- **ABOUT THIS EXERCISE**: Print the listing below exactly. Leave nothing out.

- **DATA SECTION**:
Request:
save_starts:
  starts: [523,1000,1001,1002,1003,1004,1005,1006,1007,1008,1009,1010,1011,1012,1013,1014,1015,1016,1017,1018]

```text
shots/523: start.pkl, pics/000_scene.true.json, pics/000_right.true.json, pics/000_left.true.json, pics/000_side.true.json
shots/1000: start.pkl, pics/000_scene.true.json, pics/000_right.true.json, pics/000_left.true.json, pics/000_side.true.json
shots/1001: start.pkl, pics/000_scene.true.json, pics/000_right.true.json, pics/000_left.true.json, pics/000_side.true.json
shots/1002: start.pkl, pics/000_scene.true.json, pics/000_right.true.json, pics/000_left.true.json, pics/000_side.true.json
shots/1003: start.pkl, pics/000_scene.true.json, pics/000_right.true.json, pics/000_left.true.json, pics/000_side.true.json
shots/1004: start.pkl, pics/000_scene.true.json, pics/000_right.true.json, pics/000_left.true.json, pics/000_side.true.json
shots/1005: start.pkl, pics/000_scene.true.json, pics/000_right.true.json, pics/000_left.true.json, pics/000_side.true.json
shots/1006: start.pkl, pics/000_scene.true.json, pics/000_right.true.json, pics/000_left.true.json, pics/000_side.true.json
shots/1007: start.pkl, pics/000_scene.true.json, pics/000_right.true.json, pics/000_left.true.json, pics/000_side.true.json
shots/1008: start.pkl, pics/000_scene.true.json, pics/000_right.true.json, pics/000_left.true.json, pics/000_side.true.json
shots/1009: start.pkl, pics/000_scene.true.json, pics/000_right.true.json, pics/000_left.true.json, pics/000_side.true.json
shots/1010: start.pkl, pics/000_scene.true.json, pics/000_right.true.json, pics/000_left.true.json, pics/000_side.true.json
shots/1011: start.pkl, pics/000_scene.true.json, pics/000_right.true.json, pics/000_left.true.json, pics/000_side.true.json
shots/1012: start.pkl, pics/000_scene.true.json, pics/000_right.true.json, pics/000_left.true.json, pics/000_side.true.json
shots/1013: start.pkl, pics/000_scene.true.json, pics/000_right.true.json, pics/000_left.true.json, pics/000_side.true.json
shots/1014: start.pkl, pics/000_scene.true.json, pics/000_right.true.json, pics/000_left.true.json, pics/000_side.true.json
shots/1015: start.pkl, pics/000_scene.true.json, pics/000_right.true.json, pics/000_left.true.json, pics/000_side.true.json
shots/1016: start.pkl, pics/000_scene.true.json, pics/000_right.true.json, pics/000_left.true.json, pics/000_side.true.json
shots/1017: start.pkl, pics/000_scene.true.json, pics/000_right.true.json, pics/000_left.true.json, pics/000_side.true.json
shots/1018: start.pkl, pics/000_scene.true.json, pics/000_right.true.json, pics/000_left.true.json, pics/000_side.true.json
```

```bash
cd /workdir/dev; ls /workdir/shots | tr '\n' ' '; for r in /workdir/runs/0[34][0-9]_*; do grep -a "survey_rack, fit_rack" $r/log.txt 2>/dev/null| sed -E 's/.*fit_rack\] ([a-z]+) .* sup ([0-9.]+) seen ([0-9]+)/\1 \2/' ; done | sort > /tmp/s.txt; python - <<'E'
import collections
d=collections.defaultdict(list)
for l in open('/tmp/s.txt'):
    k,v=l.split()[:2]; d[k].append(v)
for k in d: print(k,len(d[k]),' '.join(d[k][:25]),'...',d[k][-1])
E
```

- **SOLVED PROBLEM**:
Request:
save_starts:
  starts: [523,1000,1001,1002,1003,1004,1005,1006,1007,1008,1009,1010,1011,1012,1013,1014,1015,1016,1017,1018]

```text
shots/523: start.pkl, pics/000_scene.true.json, pics/000_right.true.json, pics/000_left.true.json, pics/000_side.true.json
shots/1000: start.pkl, pics/000_scene.true.json, pics/000_right.true.json, pics/000_left.true.json, pics/000_side.true.json
shots/1001: start.pkl, pics/000_scene.true.json, pics/000_right.true.json, pics/000_left.true.json, pics/000_side.true.json
shots/1002: start.pkl, pics/000_scene.true.json, pics/000_right.true.json, pics/000_left.true.json, pics/000_side.true.json
shots/1003: start.pkl, pics/000_scene.true.json, pics/000_right.true.json, pics/000_left.true.json, pics/000_side.true.json
shots/1004: start.pkl, pics/000_scene.true.json, pics/000_right.true.json, pics/000_left.true.json, pics/000_side.true.json
shots/1005: start.pkl, pics/000_scene.true.json, pics/000_right.true.json, pics/000_left.true.json, pics/000_side.true.json
shots/1006: start.pkl, pics/000_scene.true.json, pics/000_right.true.json, pics/000_left.true.json, pics/000_side.true.json
shots/1007: start.pkl, pics/000_scene.true.json, pics/000_right.true.json, pics/000_left.true.json, pics/000_side.true.json
shots/1008: start.pkl, pics/000_scene.true.json, pics/000_right.true.json, pics/000_left.true.json, pics/000_side.true.json
shots/1009: start.pkl, pics/000_scene.true.json, pics/000_right.true.json, pics/000_left.true.json, pics/000_side.true.json
shots/1010: start.pkl, pics/000_scene.true.json, pics/000_right.true.json, pics/000_left.true.json, pics/000_side.true.json
shots/1011: start.pkl, pics/000_scene.true.json, pics/000_right.true.json, pics/000_left.true.json, pics/000_side.true.json
shots/1012: start.pkl, pics/000_scene.true.json, pics/000_right.true.json, pics/000_left.true.json, pics/000_side.true.json
shots/1013: start.pkl, pics/000_scene.true.json, pics/000_right.true.json, pics/000_left.true.json, pics/000_side.true.json
shots/1014: start.pkl, pics/000_scene.true.json, pics/000_right.true.json, pics/000_left.true.json, pics/000_side.true.json
shots/1015: start.pkl, pics/000_scene.true.json, pics/000_right.true.json, pics/000_left.true.json, pics/000_side.true.json
shots/1016: start.pkl, pics/000_scene.true.json, pics/000_right.true.json, pics/000_left.true.json, pics/000_side.true.json
shots/1017: start.pkl, pics/000_scene.true.json, pics/000_right.true.json, pics/000_left.true.json, pics/000_side.true.json
shots/1018: start.pkl, pics/000_scene.true.json, pics/000_right.true.json, pics/000_left.true.json, pics/000_side.true.json
```

```bash
cd /workdir/dev; ls /workdir/shots | tr '\n' ' '; for r in /workdir/runs/0[34][0-9]_*; do grep -a "survey_rack, fit_rack" $r/log.txt 2>/dev/null| sed -E 's/.*fit_rack\] ([a-z]+) .* sup ([0-9.]+) seen ([0-9]+)/\1 \2/' ; done | sort > /tmp/s.txt; python - <<'E'
import collections
d=collections.defaultdict(list)
for l in open('/tmp/s.txt'):
    k,v=l.split()[:2]; d[k].append(v)
for k in d: print(k,len(d[k]),' '.join(d[k][:25]),'...',d[k][-1])
E
```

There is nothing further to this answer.